In this week’s Epistle lesson, Paul continues to encourage the Ephesians to “walk in a manner worthy of the calling to which you have been called” (Ephesians 4:1). “Walk,” he says, “as children of light” (5:8). Paul talks to the Ephesian Christians as those who have been brought out of a place of darkness, into the light. The darkness refers to their former, sinful way of living. Ephesus was home to a large temple to the goddess Artemis. The goddess had inspired a fertility cult, which means it is likely that sexual practices were part and parcel of these pagan worship services. Paul says all practice and speech which flow from this worship is darkness. “Take no part in the unfruitful works of darkness, but instead expose them. For it is shameful even to speak of the things that they do in secret” (5:11-12, also refer to 5:4). Like the cursing resulting from Lego stabs on the foot, conversations which fly forth from pagan practices are harmful and shameful.

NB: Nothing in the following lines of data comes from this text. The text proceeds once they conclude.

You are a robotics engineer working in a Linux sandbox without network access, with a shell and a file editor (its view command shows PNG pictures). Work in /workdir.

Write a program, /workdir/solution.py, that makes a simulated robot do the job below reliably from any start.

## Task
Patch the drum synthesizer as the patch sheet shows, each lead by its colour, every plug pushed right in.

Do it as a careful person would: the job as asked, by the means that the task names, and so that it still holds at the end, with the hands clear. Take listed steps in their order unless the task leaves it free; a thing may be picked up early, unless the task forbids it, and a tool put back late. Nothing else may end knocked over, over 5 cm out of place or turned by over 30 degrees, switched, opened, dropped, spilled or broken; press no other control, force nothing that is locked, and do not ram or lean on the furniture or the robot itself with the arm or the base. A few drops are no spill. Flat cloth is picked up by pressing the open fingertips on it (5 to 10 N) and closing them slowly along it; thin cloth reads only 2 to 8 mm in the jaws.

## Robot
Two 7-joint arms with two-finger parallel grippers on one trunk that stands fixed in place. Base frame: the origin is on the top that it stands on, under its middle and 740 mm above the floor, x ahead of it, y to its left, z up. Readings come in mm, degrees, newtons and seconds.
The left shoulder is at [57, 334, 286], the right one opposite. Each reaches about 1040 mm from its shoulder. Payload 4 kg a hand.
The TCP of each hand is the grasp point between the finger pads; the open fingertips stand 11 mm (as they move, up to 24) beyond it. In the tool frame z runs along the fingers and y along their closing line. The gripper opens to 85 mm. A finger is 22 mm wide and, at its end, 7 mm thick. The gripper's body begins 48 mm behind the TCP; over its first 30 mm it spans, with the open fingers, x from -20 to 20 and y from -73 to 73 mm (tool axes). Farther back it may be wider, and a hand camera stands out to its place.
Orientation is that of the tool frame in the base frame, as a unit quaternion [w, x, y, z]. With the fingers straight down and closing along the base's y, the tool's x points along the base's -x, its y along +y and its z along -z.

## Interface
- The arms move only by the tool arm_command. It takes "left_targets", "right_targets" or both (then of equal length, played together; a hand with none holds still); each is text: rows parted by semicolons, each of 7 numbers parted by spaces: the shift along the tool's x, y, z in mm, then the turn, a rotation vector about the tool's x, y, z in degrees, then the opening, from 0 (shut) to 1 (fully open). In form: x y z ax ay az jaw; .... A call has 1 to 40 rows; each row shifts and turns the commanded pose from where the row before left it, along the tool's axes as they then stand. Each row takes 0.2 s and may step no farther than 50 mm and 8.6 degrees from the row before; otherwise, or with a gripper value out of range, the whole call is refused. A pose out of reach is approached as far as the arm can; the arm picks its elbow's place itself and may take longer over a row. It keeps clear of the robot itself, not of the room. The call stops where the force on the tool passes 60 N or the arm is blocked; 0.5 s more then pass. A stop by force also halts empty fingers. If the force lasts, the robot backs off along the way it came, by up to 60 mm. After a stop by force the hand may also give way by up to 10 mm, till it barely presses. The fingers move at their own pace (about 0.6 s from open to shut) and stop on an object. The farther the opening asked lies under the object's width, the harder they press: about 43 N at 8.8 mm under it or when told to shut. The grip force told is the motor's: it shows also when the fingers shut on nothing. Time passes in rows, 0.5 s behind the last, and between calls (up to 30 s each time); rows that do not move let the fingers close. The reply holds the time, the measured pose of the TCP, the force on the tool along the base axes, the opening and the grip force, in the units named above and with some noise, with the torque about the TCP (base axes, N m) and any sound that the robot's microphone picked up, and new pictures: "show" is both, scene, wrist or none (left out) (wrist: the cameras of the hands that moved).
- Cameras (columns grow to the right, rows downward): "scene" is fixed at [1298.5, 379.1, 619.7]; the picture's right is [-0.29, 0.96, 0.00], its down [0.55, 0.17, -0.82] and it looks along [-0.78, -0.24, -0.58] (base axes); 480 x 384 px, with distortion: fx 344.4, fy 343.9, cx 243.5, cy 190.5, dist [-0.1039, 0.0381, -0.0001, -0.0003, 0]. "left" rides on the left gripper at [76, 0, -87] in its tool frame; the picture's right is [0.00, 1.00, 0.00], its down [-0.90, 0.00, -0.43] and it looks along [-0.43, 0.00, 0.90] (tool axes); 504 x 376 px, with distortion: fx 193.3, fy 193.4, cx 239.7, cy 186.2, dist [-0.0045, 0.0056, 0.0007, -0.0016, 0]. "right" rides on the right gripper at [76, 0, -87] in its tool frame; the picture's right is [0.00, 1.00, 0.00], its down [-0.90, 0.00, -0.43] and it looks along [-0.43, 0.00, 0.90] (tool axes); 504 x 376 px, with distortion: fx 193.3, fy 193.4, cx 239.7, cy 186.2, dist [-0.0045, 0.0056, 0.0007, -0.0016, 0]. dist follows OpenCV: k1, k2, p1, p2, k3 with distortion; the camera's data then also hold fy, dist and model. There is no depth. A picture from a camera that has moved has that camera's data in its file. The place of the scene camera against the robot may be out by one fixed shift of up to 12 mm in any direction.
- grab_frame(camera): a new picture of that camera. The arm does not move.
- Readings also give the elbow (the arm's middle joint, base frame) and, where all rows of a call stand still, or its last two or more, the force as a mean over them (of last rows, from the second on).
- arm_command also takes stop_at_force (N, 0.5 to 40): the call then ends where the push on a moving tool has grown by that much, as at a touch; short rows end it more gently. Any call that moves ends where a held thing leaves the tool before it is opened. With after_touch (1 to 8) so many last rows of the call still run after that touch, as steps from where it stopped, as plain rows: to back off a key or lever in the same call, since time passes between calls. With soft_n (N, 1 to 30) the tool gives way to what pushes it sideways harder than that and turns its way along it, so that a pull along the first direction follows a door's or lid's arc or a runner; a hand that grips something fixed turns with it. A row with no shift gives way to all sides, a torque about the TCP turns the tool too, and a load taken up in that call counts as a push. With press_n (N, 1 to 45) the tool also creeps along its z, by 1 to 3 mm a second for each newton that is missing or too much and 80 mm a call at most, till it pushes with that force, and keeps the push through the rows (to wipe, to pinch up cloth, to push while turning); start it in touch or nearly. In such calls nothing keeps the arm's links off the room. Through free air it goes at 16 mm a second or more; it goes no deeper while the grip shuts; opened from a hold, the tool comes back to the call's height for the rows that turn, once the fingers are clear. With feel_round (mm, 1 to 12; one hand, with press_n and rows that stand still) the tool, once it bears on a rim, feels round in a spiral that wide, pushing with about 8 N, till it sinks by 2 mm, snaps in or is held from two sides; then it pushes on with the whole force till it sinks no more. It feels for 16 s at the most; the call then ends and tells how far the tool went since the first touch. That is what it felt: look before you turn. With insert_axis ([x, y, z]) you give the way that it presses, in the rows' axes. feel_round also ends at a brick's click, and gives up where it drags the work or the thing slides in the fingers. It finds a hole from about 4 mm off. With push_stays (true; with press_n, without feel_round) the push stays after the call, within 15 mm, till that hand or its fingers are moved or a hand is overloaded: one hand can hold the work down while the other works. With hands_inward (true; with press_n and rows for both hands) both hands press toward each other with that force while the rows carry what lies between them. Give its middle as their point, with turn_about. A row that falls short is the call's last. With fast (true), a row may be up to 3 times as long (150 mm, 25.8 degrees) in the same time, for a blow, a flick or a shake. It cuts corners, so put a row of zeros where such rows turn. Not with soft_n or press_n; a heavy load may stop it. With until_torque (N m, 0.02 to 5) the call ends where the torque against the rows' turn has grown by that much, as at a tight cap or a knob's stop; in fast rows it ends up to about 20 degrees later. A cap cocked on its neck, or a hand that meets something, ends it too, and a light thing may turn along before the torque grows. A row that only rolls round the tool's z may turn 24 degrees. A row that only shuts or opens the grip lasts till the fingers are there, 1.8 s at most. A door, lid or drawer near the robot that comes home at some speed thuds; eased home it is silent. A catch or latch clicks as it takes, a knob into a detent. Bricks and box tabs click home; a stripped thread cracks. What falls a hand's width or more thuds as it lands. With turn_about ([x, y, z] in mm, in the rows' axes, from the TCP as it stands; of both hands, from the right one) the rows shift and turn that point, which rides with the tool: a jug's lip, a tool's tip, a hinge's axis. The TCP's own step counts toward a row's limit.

Paul reminds the Ephesians these things are in their past (you were darkness... you are light). For they are (present tense) light, that is, now new creations in Christ Jesus by virtue of their baptisms. Christ Jesus, who is the light of the world, has turned on the lights, woken up sleeping sinners, raised them from death to life (see Romans 6:1-6). Christ, in conquering the darkness, has turned on the lights, exposing sin for what it is, and guiding His beloved Church in how to navigate their way through this world of sin. His light makes all the difference.

Christ, in conquering the darkness, has turned on the lights, exposing sin for what it is, and guiding His beloved Church in how to navigate their way through this world of sin. His light makes all the difference.

The danger Paul must deal with, however, is the constant temptation found among the Ephesians to return to the darkness. So, building upon the Psalmist’s promise, “Your Word is a lamp to my feet and a light to my path” (Psalm 119:105), Paul entreats the Ephesians to walk in accordance with God’s Word and the salvation given them in Christ Jesus. They are called to take a hard stand against the old sinful way of life and to conduct themselves in a manner that contrasts with their pagan neighbors. The way they behave themselves (5:15), their thought processes (5:16), even the way they talk are all to be saturated with and guided by the Word of God (5:17-20).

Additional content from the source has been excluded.